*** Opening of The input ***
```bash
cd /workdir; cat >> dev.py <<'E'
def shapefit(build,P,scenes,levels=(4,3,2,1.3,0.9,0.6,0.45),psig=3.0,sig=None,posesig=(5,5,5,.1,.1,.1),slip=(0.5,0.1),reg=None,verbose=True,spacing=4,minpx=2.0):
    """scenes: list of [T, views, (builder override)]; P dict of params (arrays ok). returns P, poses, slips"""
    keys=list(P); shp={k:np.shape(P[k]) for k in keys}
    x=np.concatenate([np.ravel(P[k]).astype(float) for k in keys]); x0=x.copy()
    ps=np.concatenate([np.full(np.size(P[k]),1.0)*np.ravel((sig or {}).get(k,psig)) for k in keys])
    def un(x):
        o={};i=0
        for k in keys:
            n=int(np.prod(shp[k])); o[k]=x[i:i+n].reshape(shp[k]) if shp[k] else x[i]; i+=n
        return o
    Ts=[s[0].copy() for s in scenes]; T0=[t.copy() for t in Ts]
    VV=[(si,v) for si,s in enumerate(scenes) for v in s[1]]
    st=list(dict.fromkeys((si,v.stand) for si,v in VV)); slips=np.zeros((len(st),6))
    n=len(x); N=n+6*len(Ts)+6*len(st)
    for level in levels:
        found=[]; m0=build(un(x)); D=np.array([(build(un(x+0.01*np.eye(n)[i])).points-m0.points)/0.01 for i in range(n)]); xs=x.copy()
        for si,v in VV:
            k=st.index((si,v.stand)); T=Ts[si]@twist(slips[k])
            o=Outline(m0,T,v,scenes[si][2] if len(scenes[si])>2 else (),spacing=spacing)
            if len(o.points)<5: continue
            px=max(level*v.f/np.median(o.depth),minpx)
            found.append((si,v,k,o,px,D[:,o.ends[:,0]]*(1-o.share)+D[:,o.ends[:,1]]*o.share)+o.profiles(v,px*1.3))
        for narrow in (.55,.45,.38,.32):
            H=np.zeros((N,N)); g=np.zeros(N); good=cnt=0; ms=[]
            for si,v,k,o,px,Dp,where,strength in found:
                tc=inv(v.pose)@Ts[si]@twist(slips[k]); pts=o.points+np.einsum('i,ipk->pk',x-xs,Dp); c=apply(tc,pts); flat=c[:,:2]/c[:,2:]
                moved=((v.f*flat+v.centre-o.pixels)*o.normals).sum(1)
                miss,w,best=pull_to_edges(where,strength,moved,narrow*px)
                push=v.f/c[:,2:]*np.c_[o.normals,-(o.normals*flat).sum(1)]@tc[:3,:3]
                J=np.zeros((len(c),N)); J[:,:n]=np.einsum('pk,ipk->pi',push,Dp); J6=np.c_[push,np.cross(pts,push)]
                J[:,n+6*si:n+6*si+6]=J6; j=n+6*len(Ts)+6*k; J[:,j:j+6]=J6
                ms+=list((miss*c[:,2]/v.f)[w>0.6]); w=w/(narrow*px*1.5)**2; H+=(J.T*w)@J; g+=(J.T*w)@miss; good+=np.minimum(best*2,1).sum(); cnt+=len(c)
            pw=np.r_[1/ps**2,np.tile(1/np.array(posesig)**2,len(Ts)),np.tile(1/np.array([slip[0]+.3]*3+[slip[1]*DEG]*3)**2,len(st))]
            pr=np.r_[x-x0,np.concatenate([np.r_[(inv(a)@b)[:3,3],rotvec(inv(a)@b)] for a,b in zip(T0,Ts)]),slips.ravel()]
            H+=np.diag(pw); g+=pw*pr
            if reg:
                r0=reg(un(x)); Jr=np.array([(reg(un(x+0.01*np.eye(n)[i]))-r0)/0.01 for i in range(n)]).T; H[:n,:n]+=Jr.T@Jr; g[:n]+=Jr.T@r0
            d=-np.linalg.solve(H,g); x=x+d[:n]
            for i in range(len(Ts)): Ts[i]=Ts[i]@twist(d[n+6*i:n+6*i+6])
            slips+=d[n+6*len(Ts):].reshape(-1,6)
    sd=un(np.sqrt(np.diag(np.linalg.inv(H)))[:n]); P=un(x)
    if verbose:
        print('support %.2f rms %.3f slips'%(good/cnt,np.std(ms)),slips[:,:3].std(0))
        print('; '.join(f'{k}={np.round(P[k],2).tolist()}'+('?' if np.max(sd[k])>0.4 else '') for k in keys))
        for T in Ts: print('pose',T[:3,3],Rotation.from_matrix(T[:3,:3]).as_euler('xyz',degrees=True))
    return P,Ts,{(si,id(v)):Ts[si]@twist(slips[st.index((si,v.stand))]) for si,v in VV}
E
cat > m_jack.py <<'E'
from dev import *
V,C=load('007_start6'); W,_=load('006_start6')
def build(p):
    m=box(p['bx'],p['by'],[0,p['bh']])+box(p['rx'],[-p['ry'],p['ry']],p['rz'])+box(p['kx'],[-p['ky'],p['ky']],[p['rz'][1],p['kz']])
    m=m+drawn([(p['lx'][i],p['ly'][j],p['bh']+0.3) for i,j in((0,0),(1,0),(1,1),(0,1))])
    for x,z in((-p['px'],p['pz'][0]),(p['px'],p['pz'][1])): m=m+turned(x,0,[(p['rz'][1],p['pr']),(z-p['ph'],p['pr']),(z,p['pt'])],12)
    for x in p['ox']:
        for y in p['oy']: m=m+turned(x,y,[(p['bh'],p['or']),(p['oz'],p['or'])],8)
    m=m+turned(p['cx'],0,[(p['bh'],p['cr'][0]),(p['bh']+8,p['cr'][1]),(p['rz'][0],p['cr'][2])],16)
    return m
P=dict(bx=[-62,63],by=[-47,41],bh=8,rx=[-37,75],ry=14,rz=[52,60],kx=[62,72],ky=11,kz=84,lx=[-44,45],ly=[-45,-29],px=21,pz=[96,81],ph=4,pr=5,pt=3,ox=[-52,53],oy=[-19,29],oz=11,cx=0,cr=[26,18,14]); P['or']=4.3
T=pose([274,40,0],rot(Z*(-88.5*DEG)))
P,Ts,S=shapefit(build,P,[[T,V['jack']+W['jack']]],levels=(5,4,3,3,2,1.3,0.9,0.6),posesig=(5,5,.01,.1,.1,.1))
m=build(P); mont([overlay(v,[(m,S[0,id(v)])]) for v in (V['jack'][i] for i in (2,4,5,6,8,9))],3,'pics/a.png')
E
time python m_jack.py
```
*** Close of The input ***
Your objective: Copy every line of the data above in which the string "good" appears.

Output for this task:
            H=np.zeros((N,N)); g=np.zeros(N); good=cnt=0; ms=[]
                ms+=list((miss*c[:,2]/v.f)[w>0.6]); w=w/(narrow*px*1.5)**2; H+=(J.T*w)@J; g+=(J.T*w)@miss; good+=np.minimum(best*2,1).sum(); cnt+=len(c)
        print('support %.2f rms %.3f slips'%(good/cnt,np.std(ms)),slips[:,:3].std(0))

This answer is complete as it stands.